Hi Monpere, I run my Windows on Mac for NT only, I do everything else on the Mac-side. I use Mac for the sake of peace of mind and to guide against being locked up behind windows and gates
Two trades today, two winners. I didn't want to break a winning streak so I stopped after the second trade and felt victorious--a totally new trading experience for me.
But I did take some heat in these long (time wise) trades. Feeling like a deer in headlights once the trade was on, I wondered how to manage them. Do I bail for a loss? Do I bail for a lesser profit? Do I bail to breakeven? Lots of time to think with seemingly missed opportunities. At more than one point all indicators went against me--except the Force Index--so I remained in the trades. And then the chart set up for a new entry so I stayed put and the PT hit. Having stops and targets is also a new experience, and very useful for me.

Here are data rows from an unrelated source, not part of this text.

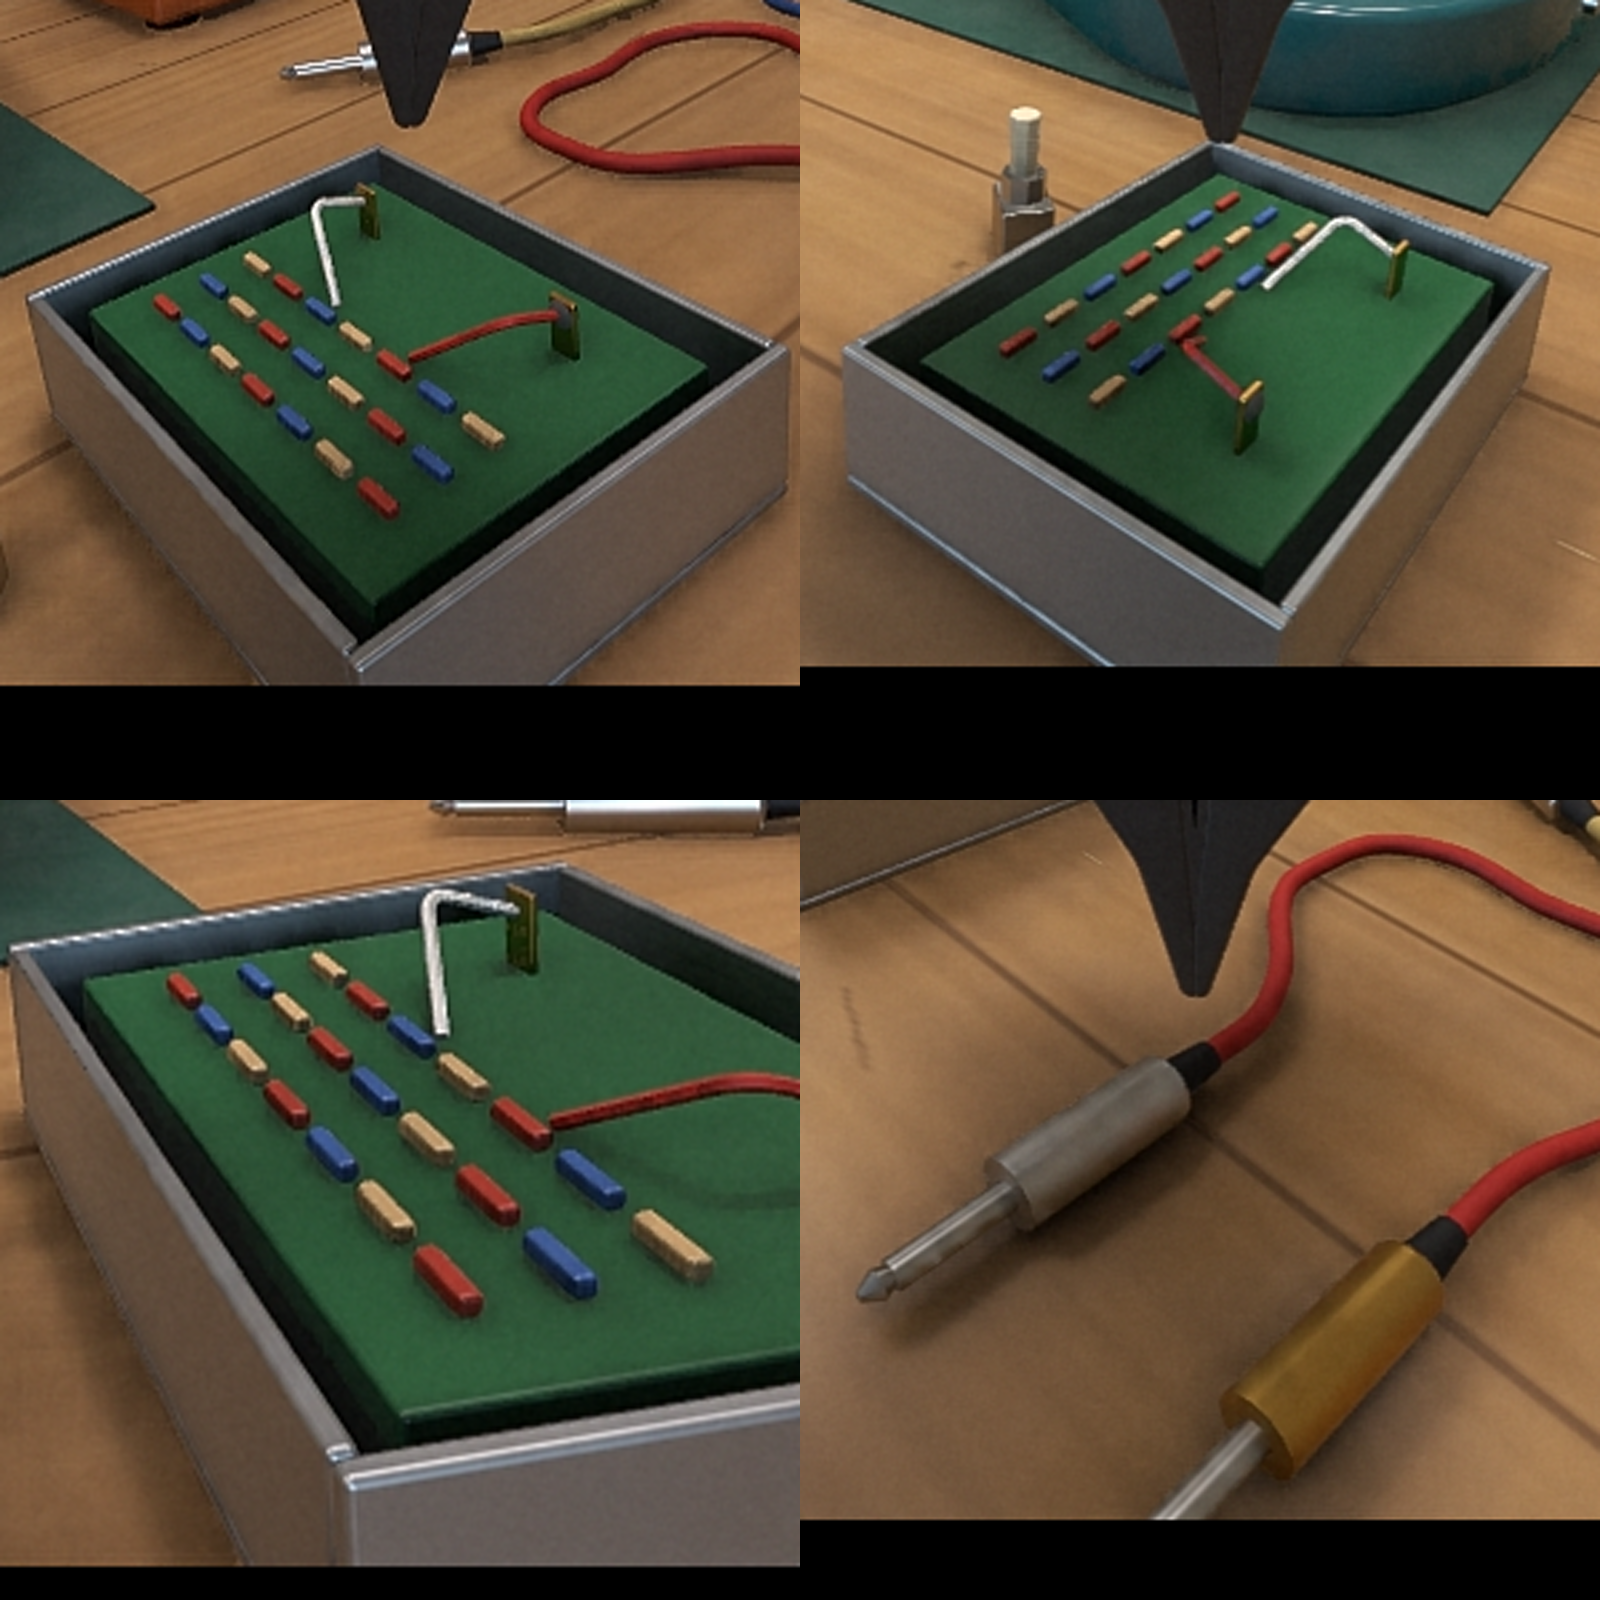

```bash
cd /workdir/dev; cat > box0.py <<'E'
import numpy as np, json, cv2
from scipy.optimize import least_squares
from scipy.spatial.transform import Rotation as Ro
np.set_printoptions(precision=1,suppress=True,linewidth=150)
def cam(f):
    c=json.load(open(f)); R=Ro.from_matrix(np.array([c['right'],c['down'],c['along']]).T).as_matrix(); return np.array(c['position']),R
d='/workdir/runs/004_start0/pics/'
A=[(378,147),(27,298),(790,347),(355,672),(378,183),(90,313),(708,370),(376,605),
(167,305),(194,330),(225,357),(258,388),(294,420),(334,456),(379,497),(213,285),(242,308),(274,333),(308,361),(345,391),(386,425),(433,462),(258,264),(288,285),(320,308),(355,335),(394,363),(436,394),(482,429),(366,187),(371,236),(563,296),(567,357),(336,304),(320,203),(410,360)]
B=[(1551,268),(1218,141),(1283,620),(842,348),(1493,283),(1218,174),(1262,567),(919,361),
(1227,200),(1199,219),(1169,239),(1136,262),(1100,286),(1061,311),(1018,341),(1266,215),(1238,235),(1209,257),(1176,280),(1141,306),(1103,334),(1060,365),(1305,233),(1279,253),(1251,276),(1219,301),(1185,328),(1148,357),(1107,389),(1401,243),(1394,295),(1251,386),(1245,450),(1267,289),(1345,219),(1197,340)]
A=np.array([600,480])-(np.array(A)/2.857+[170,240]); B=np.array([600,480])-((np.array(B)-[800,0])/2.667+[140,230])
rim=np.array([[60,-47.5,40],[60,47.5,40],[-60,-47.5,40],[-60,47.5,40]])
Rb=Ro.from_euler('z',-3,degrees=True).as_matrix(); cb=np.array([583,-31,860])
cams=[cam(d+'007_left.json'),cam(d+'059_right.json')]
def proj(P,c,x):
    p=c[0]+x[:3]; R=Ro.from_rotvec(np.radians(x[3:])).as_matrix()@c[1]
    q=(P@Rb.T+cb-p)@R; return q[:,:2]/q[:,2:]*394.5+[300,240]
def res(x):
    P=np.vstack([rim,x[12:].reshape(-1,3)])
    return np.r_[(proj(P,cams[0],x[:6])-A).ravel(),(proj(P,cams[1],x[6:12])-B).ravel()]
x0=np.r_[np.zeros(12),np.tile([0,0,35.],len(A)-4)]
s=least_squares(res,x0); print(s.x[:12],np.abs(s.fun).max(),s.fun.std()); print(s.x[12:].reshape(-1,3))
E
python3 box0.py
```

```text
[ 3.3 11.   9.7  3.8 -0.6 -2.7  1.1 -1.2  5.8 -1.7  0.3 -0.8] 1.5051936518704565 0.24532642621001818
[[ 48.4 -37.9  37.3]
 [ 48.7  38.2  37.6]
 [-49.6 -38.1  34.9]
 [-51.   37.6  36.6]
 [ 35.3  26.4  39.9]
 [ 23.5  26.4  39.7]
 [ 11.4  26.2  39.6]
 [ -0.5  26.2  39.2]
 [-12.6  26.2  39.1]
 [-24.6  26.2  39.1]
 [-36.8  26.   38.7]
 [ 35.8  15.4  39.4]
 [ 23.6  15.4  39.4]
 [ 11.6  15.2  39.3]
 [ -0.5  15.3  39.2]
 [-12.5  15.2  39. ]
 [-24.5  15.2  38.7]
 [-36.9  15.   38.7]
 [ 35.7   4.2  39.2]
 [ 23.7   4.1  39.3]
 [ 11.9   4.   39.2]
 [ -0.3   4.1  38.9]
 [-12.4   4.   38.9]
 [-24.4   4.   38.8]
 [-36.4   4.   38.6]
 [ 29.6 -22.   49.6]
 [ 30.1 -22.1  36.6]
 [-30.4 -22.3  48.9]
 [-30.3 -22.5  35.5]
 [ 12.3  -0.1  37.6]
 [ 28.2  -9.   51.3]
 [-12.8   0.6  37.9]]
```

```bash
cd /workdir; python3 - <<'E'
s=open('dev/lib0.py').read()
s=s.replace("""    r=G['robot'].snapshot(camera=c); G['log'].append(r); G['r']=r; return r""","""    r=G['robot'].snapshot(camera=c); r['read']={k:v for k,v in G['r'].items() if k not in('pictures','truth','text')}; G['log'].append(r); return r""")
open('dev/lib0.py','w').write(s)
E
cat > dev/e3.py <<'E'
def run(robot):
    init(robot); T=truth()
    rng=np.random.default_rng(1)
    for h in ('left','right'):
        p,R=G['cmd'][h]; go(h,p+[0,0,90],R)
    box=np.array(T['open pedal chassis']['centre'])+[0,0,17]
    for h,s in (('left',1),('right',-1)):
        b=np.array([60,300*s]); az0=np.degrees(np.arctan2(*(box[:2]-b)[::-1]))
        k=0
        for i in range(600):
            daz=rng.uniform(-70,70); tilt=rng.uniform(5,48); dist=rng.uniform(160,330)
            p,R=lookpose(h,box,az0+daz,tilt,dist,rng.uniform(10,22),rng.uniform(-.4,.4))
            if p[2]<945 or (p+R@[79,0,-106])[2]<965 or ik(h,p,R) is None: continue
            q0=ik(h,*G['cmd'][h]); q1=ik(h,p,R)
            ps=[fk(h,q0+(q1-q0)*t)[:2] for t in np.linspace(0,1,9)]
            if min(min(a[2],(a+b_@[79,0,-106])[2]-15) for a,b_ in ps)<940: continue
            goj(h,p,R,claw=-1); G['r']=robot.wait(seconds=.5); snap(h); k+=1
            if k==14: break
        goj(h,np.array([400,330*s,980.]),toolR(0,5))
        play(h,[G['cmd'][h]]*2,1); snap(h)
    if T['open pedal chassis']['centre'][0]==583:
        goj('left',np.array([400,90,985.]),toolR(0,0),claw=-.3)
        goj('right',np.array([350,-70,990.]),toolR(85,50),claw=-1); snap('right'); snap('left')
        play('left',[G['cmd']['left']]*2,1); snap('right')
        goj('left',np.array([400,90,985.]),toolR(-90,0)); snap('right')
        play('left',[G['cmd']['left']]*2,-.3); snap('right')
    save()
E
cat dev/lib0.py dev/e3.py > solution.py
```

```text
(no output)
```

I realize I'm totally useless once I put a trade on. Something to work on.
Also, in hindsight, I wondered what I was thinking with the entries because I know better. But I remember both times there was one indicator that hadn't fired. Same thing yesterday. I think it was actually the slope in all cases. I knew that once it triggered the instrument would run and then it did and I kind of chased the trade.
I did have the "Plot executions" set to "Markers Only" but the computer got turned off before I had a chance to print.
I think when you are just learning a new system on sim, especially a system like this, where the entry signals are tedious because you have count price bars, count MA bars, check slope angles, and check thresholds for multiple indicators, etc. all in real time, then it becomes important for you to take as many signals as possible while you are on sim, so that identifying the entries will become 2nd nature to you.
You don't want to be trading live, and realize, Oops I forgot to check this indicator or that threshold, or was the tail of this bar really touching that MA, or was that MA really going down for 2 bars, etc, and only realizing this after you've hit the buy button. This is where taking as many trades as possible in sim, which meet all your criteria, becomes crucial. You want to get to the point where you can look at a chart and recognize your entries in 3 seconds flat, or better yet, to the point where you can see a signal setting up before it actually fires. In my personal trading method, I can see a signal setting up multiple bars before the signal actually fires.
So, although I understand the psychological reasons of quitting while you are ahead, especially for new traders, that should not come into play when you are learning a new system, and proving to yourself in sim that that system works for you. I would advise you to take a couple of hours and check out the entry signals indicator for this method to see if that might help you with all the tedious signal identification tasks, then you can spend more time on analyzing market conditions, and other discretionary data in order to judge which signals to take or not.
The other thing I would caution you on, is to trade the simulator exactly the same way you would trade live in every aspect. Don't sit through more heat on a trade in sim then you would probably sit through if you were trading live. You also said you are trading 11 contracts, I don't know the size of your account, but don't trade more contracts in sim then you could possibly afford to trade live. If you are trading part time, don't trade the sim during times that you would normally not be trading live, etc.